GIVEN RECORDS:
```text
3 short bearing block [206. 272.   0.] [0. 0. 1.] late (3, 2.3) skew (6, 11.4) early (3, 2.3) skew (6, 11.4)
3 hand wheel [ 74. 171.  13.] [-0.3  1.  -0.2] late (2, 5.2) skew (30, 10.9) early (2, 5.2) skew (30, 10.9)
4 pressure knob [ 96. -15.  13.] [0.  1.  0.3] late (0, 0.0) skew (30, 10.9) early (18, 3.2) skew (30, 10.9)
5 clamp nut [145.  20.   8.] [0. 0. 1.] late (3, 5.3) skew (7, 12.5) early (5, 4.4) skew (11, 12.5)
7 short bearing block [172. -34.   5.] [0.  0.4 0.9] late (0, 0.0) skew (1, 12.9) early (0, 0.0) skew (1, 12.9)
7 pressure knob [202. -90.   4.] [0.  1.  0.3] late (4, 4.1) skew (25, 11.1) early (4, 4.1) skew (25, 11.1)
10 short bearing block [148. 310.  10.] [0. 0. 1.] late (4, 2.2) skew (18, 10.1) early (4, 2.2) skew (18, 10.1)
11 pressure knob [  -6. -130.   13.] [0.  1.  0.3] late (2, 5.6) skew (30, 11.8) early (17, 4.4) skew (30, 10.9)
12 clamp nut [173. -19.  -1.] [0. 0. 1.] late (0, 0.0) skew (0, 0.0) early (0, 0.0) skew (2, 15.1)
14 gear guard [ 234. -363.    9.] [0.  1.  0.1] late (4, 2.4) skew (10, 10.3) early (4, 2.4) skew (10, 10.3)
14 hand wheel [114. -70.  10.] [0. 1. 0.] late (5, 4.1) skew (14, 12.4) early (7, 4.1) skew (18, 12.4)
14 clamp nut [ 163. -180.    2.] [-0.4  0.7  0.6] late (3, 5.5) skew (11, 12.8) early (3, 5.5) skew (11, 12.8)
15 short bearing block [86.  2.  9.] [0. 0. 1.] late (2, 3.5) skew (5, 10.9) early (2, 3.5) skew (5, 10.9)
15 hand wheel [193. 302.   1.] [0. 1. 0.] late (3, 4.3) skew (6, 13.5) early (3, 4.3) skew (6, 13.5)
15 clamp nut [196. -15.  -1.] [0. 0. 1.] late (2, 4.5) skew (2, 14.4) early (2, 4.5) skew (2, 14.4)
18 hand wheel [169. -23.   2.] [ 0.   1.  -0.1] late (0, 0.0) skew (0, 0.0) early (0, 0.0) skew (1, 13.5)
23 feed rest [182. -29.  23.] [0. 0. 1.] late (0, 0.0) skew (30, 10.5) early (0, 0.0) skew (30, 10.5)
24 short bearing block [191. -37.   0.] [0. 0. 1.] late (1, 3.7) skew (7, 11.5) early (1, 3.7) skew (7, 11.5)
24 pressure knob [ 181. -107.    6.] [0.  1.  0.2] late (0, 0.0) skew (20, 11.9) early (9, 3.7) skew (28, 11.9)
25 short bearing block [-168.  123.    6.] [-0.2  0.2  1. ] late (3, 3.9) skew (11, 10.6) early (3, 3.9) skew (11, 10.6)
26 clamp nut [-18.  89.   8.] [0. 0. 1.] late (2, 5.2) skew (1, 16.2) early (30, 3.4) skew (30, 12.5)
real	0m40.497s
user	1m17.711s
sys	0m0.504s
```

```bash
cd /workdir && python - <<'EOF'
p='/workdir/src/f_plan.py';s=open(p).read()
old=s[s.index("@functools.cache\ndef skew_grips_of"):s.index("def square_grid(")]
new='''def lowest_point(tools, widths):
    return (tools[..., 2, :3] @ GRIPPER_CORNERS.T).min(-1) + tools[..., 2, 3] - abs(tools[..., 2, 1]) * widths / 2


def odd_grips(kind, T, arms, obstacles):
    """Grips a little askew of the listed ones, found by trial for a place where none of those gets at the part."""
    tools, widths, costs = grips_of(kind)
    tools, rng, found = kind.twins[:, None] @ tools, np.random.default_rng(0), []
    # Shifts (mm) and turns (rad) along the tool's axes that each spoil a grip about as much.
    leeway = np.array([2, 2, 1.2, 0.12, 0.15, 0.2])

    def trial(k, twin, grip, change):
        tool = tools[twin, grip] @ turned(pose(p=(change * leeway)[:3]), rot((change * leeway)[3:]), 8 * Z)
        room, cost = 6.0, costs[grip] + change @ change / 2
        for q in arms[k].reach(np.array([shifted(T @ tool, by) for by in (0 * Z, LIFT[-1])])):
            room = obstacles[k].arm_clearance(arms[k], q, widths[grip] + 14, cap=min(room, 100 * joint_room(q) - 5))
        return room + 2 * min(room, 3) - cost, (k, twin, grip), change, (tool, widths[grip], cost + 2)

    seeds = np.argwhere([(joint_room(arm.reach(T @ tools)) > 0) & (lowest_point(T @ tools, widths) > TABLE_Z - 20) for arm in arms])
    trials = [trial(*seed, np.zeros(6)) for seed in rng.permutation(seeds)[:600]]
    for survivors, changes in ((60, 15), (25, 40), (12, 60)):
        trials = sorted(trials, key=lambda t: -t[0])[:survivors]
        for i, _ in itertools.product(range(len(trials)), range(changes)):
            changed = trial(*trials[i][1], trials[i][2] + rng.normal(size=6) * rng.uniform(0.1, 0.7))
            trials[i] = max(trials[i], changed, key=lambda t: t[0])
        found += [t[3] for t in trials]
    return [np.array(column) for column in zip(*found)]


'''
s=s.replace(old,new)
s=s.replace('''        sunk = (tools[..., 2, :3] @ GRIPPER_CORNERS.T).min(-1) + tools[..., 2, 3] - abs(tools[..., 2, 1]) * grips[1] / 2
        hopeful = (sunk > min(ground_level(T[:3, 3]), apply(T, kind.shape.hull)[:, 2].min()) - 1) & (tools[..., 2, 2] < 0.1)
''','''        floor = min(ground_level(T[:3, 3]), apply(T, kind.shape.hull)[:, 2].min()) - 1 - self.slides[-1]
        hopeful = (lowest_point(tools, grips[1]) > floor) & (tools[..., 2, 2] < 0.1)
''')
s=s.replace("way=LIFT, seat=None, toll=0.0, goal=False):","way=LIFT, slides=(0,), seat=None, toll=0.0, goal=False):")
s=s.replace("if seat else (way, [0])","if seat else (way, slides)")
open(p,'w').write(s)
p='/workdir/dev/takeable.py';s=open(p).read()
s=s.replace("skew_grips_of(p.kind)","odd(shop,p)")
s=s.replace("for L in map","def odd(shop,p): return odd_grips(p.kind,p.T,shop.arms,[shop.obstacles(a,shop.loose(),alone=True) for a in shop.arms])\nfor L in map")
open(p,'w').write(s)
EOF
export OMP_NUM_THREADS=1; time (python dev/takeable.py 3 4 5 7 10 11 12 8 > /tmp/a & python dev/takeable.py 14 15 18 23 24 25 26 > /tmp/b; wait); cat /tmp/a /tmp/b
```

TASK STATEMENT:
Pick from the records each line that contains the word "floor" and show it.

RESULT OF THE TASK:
''','''        floor = min(ground_level(T[:3, 3]), apply(T, kind.shape.hull)[:, 2].min()) - 1 - self.slides[-1]
        hopeful = (lowest_point(tools, grips[1]) > floor) & (tools[..., 2, 2] < 0.1)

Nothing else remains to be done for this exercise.